Waste and Want: A Social History of Trash
H**R
Fantastic book, and I learned a ton!
I absolutely adored this book. While it may seem to focus on the history of trash, it was so fascinating for many different reasons! It has the environmental sustainability perspective, but not so much that it was overwhelming or ignored other aspects of the history. While reading i ended up researching tons of repair techniques that have been falling out of use, female authors, old companies and their business models, political figures i had never known about outside of their major political accomplishments, the impacts of war and economic events on a societal and individual level, and so much more. This book has so much to offer beyond what I expected. In fact, I had to take a week to digest and research each chapter before I was fully satisfied and could move on the the next section. Of course, you don’t have to take as much time as I did or even do that much research, but I felt that it really brought this book to life.
C**L
Why We Waste and What We Can Do About It
Anyone looking to understand WHY we waste in our current day and age need look no further than this exceptionally well researched and written social history of trash. Totally captivating to me who admittedly hates to waste, but I'm sure of interest to a broad swath of consumers who enjoy history and insights into our modern lifestyles. I garnered many insights for WeHateToWaste.com, a global community that I manage, about what worked in the past and why to incentivize people to reduce waste or to collect it for economic purposes, and how these same strategies might be updated for the future.
B**E
A Miss
I liked the first chapter about reworking clothing to extend its life. It was fascinating to think of women doing all of this work by hand! And then....each chapter got longer and more bogged down with endless and repetitive details. Clearly the author did a massive amount of research, but why wasn't it edited? It wasn't quite scholarly, but it had way too much dry factual information to be entertaining.
A**T
Worth Reading - and Enlightening.
As a guy who works in the environmental field (I am a geologist) I found this book absolutely fascinating. It reveals things about life in the past that I could never have imagined. Recycling is NOT new...its old. We just abandoned the practice after WWII and became a throw-away society.
A**R
Waste not, but now wanting almost results in it just to make room . . . . .

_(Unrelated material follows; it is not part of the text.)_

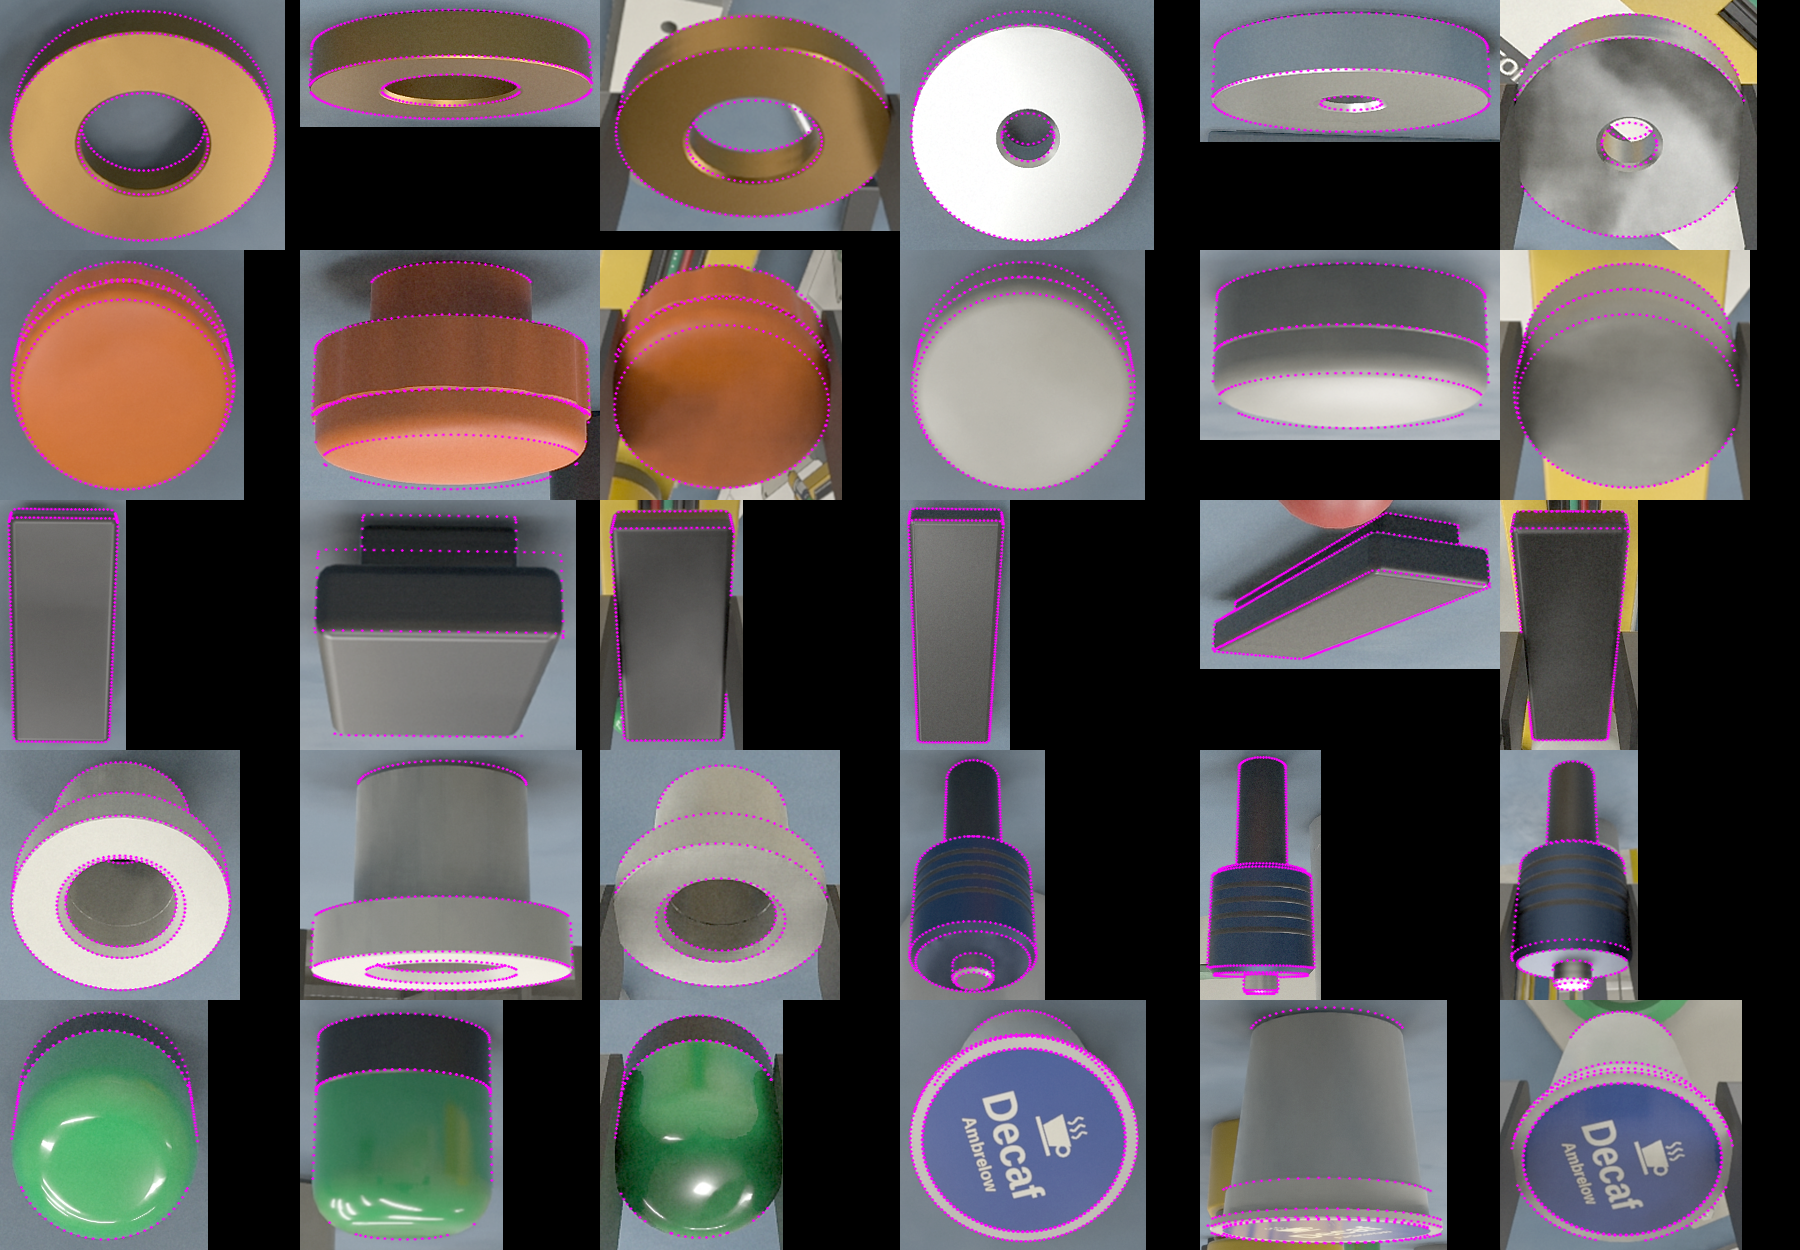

The extent of research is impressive. And the presentation is expressive, not just factual.A great book that gives us a perspective of the past, and by juxtaposition, a penetratinglook at what the present means re. our values and our environment.
J**O
A very interesting read
A really interesting read that explains how we got to where we are today with regards to our trash. It was fascinating to learn how industrialisation has changed how we relate to trash.
M**S
Fantastic read about the social history of Recycling.
This is a great book which I have lent to more people than other book I can remember. If you are big on recycling, you be fascinated by all of the stories about recycling.
R**2
Three Stars
Seems like the level of detail got to the point of saying the same thing, just worded differently.